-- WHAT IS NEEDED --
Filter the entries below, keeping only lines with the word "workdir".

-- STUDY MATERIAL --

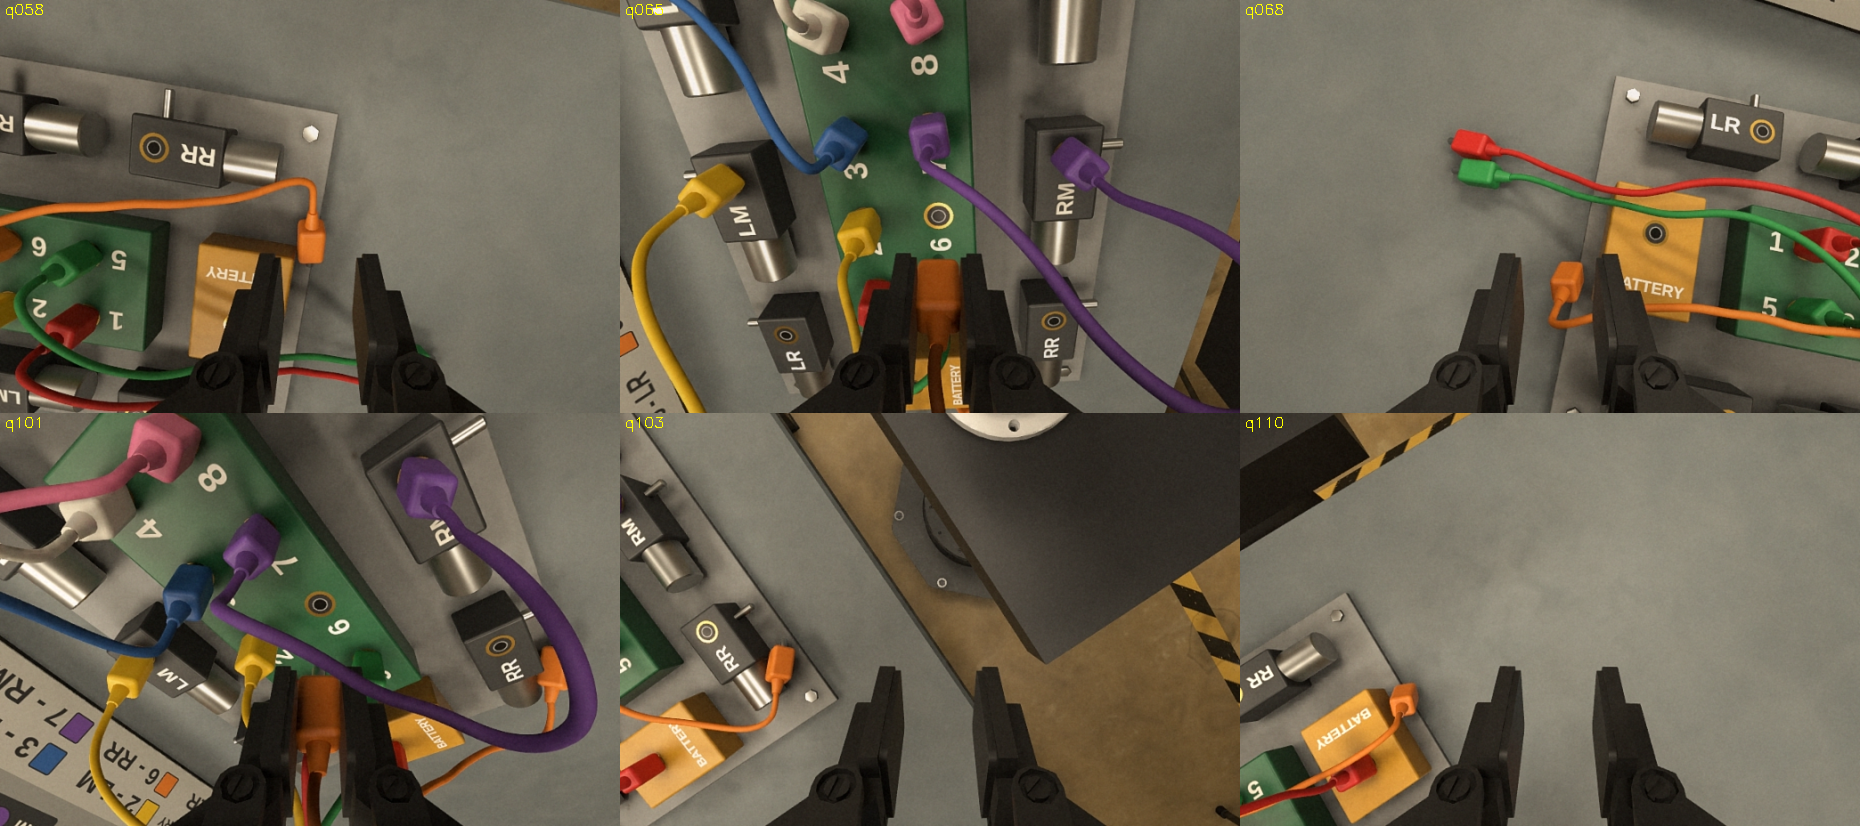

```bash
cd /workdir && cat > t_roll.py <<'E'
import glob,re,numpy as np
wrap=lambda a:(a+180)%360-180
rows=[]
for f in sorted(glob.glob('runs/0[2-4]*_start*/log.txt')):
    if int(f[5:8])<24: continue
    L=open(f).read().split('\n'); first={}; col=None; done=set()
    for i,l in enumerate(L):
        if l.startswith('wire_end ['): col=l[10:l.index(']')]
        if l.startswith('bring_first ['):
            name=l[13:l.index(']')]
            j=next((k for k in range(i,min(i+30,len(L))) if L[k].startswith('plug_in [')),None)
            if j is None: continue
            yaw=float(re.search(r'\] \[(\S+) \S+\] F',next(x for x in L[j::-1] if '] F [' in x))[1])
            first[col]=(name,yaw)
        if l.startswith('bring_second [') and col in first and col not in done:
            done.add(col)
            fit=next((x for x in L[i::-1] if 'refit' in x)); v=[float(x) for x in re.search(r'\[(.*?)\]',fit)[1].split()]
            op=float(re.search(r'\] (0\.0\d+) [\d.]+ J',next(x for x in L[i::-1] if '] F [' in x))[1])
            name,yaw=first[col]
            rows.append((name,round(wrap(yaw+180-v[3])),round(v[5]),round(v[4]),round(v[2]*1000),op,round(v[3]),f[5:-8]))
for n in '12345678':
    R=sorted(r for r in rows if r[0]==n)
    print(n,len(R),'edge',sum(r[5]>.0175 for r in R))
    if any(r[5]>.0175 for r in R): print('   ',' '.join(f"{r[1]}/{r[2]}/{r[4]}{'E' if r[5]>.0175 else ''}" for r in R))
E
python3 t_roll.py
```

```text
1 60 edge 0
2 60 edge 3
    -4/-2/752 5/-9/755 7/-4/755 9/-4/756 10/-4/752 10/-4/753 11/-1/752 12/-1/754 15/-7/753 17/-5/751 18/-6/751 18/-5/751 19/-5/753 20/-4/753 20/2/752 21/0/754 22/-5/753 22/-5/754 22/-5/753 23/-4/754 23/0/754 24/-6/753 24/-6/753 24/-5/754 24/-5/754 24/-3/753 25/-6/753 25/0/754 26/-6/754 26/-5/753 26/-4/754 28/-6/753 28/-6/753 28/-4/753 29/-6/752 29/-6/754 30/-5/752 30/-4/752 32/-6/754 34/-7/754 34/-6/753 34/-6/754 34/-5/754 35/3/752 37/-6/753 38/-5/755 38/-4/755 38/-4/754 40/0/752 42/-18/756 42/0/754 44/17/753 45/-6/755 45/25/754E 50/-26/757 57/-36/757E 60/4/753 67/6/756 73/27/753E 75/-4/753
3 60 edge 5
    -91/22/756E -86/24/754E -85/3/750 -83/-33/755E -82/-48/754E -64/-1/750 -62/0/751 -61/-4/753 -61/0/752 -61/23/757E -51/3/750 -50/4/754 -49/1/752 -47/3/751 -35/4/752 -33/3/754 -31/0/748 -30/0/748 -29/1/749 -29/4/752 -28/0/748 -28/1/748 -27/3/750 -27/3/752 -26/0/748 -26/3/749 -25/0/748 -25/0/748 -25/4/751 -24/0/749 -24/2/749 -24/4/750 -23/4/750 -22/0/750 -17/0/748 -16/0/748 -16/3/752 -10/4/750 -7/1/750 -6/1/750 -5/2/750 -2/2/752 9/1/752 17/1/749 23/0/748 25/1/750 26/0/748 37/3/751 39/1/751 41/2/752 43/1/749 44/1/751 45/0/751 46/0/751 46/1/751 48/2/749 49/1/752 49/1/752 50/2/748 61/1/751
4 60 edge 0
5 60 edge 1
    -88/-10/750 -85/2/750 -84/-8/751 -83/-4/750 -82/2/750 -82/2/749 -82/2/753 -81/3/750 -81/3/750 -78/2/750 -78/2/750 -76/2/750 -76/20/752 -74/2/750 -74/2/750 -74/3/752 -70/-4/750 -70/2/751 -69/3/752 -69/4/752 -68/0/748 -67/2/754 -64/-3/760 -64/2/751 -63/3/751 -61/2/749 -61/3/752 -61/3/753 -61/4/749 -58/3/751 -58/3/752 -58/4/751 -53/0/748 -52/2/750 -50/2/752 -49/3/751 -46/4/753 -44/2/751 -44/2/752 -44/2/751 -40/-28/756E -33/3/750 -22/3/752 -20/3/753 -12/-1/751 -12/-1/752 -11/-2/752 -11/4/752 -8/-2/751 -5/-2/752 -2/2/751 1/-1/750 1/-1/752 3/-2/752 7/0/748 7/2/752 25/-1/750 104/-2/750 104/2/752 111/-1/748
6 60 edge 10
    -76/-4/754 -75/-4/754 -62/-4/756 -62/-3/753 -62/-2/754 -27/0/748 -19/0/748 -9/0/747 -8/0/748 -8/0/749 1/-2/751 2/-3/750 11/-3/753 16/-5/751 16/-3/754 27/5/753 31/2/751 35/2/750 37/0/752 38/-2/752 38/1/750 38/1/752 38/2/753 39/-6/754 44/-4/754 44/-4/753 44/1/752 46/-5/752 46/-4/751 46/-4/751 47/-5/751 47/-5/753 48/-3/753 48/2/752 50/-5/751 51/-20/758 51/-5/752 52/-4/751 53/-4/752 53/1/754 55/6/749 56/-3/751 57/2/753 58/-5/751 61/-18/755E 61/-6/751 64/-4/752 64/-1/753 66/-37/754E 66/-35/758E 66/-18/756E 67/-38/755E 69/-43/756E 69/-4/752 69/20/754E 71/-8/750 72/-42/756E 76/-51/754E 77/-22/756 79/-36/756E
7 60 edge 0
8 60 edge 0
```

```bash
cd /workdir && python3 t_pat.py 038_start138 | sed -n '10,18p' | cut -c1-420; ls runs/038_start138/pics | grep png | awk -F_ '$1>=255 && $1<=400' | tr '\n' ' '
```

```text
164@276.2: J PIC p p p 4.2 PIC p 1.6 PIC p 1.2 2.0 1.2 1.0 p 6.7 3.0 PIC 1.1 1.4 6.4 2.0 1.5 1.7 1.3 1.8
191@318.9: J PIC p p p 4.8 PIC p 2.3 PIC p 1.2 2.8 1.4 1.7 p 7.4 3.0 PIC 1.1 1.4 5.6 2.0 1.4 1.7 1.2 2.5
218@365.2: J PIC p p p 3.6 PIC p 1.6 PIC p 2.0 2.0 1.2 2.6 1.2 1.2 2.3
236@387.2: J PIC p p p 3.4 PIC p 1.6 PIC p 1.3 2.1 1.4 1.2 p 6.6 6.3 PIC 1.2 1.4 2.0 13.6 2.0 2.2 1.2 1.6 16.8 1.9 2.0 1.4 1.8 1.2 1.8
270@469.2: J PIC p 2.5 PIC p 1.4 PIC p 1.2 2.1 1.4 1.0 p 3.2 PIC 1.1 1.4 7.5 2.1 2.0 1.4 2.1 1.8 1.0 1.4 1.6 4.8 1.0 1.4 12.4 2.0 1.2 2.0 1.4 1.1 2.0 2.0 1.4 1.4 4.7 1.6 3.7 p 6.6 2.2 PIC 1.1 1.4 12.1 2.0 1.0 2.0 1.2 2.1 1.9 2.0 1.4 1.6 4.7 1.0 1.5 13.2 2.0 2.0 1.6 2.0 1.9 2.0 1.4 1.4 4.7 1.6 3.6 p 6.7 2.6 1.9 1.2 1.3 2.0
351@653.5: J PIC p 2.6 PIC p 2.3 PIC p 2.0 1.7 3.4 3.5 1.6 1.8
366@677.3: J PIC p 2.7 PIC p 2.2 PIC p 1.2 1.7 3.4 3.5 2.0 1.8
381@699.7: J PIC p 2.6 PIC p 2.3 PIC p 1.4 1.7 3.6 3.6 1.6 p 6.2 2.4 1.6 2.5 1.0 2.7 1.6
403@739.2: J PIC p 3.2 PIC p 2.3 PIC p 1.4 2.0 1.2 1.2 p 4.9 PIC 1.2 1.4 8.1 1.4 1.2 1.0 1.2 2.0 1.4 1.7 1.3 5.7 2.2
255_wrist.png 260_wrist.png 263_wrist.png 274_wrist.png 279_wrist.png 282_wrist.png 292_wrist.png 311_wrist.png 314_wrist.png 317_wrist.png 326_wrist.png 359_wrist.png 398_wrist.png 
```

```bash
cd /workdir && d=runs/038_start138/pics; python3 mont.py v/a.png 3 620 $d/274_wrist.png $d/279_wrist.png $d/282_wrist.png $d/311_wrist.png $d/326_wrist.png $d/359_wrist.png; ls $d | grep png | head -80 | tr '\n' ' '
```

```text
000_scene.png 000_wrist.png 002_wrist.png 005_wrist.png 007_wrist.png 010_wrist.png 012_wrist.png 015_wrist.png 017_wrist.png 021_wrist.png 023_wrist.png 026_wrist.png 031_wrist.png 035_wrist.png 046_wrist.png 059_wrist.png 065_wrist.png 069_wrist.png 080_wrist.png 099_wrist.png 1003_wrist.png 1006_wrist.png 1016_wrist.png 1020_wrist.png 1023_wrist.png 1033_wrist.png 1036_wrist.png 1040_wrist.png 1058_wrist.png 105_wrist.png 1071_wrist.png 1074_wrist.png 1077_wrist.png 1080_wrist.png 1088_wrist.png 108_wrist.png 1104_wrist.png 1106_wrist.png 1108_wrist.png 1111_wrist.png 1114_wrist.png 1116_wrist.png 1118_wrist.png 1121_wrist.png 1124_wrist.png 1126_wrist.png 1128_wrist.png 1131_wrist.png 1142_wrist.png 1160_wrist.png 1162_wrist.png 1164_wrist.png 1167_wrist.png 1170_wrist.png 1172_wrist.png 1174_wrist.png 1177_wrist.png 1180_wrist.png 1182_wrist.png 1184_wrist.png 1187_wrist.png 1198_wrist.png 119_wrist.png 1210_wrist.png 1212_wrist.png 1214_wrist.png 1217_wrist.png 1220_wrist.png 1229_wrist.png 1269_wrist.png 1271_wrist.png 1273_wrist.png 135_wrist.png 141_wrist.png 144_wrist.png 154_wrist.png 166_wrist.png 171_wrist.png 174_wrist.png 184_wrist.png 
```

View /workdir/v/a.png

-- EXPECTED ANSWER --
cd /workdir && cat > t_roll.py <<'E'
cd /workdir && python3 t_pat.py 038_start138 | sed -n '10,18p' | cut -c1-420; ls runs/038_start138/pics | grep png | awk -F_ '$1>=255 && $1<=400' | tr '\n' ' '
cd /workdir && d=runs/038_start138/pics; python3 mont.py v/a.png 3 620 $d/274_wrist.png $d/279_wrist.png $d/282_wrist.png $d/311_wrist.png $d/326_wrist.png $d/359_wrist.png; ls $d | grep png | head -80 | tr '\n' ' '
View /workdir/v/a.png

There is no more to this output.